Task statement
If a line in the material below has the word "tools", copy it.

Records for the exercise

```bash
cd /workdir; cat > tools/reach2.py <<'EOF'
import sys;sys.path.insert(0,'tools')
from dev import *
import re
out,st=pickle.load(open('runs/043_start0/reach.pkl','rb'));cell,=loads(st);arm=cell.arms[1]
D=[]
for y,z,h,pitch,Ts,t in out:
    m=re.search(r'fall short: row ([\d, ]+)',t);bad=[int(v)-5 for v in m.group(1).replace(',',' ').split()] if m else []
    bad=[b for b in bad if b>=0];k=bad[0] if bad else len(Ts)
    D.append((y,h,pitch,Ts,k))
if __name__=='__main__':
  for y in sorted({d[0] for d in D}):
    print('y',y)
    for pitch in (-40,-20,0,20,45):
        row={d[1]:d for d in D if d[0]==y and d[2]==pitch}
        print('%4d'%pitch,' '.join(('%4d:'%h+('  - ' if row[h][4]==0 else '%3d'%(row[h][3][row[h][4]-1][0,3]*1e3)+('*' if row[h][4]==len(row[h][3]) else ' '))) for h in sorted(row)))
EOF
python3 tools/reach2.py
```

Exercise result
cd /workdir; cat > tools/reach2.py <<'EOF'
import sys;sys.path.insert(0,'tools')
python3 tools/reach2.py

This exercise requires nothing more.